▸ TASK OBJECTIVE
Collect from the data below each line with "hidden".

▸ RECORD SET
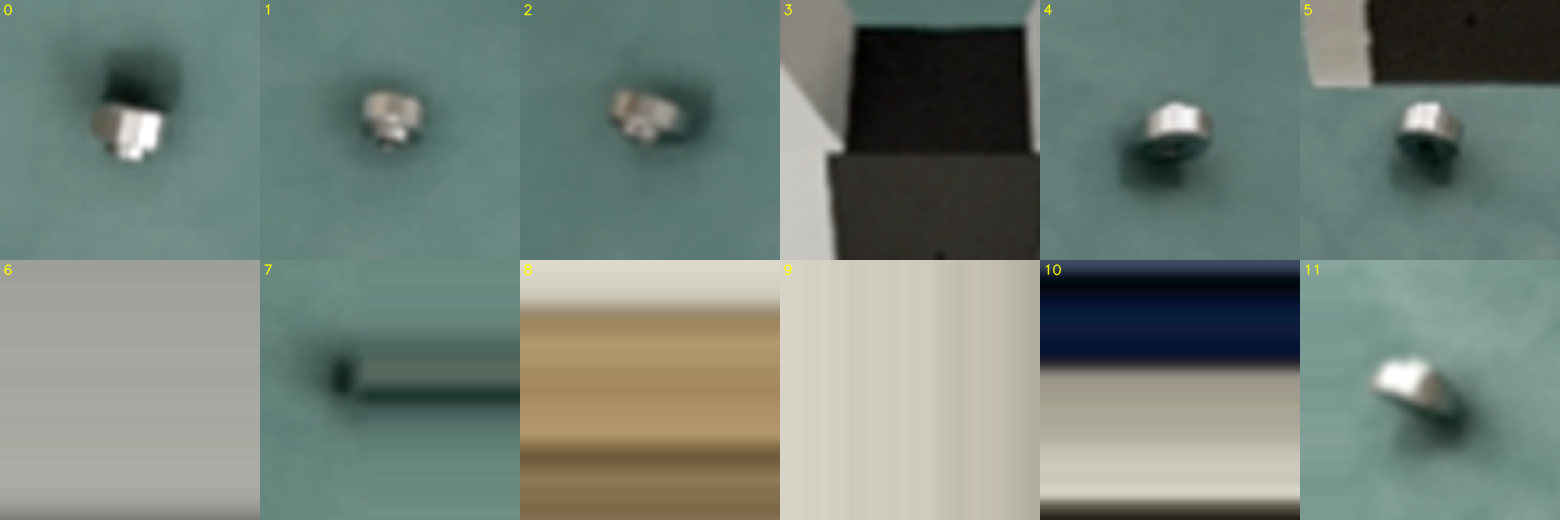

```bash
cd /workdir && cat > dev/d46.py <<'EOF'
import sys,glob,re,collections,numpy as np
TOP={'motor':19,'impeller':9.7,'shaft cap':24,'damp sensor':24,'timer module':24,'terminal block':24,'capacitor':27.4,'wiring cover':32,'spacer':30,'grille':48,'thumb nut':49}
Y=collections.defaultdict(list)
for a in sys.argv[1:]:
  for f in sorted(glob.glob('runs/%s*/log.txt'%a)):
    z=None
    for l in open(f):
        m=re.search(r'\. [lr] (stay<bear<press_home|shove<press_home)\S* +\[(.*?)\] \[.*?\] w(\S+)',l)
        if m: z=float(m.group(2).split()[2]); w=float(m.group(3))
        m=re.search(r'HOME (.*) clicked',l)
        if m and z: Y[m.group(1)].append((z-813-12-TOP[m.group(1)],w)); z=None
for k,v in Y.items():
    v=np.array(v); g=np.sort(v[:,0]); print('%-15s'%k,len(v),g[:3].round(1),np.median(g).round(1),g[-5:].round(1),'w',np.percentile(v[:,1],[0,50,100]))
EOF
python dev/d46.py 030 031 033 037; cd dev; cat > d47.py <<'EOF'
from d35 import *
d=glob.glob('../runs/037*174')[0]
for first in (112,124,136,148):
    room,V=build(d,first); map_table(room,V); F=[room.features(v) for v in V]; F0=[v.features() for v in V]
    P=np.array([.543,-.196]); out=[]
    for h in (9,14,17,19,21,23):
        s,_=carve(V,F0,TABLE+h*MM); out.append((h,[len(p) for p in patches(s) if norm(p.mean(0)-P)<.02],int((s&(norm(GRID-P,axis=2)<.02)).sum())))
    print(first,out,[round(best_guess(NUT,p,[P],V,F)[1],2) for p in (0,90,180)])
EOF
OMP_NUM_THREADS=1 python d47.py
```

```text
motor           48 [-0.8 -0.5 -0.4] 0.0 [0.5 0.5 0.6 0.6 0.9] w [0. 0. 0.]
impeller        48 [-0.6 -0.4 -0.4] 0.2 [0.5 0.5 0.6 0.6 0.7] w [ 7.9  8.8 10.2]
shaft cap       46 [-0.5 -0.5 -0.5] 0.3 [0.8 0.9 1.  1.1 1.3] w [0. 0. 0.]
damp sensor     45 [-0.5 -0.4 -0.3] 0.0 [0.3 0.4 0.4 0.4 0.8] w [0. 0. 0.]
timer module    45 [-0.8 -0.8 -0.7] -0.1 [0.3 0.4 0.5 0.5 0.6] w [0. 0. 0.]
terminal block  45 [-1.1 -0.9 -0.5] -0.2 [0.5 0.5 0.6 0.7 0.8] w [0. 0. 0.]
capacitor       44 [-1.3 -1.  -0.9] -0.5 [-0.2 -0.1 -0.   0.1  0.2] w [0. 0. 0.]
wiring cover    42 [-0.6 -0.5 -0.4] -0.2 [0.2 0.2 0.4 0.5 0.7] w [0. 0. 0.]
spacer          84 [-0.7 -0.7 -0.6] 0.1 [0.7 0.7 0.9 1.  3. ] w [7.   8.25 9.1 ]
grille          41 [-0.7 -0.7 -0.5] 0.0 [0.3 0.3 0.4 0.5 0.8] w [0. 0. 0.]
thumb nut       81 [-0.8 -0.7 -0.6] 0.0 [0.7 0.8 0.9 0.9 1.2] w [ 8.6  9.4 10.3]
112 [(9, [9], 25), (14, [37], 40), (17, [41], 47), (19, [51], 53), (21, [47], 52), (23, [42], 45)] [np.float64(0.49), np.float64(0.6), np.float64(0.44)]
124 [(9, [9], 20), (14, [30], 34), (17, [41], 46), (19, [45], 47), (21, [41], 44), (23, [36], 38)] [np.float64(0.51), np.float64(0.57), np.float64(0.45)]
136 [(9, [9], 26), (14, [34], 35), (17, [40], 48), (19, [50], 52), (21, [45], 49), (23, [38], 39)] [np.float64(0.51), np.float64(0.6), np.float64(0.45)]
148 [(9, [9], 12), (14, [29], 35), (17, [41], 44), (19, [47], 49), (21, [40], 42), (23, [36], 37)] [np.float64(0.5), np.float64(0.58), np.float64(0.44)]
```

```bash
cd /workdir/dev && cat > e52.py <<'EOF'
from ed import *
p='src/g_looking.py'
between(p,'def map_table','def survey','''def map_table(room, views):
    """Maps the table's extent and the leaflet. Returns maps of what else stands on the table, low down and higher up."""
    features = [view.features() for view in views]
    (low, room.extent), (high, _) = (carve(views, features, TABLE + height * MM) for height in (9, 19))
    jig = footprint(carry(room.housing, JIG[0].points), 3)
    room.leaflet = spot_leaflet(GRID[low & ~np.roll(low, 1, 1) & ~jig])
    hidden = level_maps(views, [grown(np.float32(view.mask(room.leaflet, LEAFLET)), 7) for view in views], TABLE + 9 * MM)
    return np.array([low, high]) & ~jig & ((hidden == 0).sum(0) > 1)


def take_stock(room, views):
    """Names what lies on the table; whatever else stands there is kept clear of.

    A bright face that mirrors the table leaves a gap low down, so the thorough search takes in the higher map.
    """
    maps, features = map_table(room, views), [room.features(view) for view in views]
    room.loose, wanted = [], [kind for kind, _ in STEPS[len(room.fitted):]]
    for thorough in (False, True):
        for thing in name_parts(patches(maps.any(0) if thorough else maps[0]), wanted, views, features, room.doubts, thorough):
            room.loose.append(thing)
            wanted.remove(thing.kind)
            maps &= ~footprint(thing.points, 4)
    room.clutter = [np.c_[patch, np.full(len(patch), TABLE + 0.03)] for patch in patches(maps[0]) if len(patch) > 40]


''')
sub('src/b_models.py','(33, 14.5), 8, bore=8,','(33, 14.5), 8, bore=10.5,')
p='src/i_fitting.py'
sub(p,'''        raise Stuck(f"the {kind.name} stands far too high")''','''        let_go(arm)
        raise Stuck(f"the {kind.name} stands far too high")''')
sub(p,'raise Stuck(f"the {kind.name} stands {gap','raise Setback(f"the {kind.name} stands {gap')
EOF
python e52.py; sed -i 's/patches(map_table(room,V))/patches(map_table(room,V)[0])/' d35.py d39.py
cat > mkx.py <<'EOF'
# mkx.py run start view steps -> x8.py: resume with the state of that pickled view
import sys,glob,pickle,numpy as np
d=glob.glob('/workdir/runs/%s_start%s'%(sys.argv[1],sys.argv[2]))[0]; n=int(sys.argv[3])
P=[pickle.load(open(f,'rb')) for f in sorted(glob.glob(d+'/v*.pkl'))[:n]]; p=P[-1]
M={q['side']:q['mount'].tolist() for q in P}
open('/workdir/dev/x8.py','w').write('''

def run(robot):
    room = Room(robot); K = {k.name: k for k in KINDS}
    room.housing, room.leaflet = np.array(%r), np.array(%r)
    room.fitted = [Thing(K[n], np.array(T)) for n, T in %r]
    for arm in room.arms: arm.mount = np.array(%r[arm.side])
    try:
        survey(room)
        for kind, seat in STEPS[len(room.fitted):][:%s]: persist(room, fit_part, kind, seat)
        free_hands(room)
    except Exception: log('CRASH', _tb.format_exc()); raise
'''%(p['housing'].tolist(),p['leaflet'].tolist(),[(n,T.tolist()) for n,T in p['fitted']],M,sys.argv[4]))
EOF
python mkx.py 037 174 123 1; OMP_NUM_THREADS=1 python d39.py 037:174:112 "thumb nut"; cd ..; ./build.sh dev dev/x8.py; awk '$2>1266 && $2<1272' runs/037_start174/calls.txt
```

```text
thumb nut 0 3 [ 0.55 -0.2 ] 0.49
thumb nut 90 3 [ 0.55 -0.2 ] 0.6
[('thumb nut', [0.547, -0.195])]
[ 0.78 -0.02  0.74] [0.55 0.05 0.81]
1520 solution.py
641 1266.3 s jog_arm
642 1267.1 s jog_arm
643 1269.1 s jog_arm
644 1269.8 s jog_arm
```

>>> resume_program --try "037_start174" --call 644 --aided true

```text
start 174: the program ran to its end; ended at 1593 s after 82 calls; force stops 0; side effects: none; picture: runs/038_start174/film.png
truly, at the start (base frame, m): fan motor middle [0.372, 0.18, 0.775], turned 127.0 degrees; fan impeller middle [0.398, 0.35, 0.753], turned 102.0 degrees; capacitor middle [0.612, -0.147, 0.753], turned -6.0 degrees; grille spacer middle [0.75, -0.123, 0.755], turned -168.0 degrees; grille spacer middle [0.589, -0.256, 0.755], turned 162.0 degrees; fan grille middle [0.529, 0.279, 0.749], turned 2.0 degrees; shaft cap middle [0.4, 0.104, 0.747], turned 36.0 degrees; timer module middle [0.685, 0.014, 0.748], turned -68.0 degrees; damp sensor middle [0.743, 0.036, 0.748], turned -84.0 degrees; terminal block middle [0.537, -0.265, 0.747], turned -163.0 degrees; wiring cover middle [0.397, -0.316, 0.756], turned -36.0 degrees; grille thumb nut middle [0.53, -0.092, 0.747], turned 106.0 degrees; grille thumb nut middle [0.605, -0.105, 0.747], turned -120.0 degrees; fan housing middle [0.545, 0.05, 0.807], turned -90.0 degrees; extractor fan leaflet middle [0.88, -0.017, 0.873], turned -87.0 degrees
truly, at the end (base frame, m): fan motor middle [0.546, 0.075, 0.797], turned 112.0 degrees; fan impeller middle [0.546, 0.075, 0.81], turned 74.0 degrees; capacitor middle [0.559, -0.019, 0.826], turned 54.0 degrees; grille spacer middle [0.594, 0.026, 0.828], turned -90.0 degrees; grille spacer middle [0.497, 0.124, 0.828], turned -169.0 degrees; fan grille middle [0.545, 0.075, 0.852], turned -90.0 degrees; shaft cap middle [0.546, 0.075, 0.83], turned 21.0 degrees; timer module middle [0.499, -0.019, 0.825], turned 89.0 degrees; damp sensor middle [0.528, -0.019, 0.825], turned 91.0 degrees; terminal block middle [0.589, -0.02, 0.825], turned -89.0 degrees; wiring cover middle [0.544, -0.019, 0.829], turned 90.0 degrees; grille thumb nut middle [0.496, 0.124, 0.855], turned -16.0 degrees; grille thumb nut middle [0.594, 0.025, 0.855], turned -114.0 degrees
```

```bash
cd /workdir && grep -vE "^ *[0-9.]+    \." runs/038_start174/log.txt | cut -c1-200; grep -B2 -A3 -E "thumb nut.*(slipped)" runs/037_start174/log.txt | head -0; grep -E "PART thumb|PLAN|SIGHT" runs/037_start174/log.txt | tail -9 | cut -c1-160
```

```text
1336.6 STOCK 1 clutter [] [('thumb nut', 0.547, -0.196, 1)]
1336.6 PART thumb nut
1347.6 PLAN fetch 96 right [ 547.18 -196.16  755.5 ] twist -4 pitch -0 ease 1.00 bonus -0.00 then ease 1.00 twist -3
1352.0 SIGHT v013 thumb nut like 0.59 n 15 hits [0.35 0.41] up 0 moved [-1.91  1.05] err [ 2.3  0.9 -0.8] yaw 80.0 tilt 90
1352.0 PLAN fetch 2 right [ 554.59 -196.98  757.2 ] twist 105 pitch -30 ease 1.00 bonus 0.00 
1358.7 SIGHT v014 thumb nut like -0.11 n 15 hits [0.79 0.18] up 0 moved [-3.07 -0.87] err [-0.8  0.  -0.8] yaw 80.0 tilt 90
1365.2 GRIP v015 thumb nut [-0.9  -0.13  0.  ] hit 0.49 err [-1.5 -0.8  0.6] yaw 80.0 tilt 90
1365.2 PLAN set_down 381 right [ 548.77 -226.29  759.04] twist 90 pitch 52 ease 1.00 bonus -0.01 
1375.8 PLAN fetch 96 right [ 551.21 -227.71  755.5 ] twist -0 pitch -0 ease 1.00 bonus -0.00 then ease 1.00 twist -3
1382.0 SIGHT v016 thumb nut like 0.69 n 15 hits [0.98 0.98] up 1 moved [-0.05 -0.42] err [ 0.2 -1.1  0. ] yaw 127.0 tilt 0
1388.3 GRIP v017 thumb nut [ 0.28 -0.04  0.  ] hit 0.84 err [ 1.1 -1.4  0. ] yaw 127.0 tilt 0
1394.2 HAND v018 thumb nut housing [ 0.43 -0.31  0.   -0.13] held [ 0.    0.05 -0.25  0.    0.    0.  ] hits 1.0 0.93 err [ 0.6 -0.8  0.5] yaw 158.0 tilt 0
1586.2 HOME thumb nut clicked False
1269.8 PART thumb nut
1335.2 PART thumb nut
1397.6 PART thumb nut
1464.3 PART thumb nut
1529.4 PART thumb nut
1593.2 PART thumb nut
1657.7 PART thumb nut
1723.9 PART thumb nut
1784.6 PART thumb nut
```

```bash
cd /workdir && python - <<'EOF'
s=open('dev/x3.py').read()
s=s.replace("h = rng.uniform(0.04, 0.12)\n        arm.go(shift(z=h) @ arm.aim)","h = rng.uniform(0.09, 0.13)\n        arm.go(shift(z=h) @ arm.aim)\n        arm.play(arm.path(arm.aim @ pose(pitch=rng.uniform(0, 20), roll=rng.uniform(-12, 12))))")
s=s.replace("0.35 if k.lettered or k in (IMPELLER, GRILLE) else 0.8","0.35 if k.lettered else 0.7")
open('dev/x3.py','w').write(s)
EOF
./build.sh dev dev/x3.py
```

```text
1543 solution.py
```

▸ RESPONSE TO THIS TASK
    hidden = level_maps(views, [grown(np.float32(view.mask(room.leaflet, LEAFLET)), 7) for view in views], TABLE + 9 * MM)
    return np.array([low, high]) & ~jig & ((hidden == 0).sum(0) > 1)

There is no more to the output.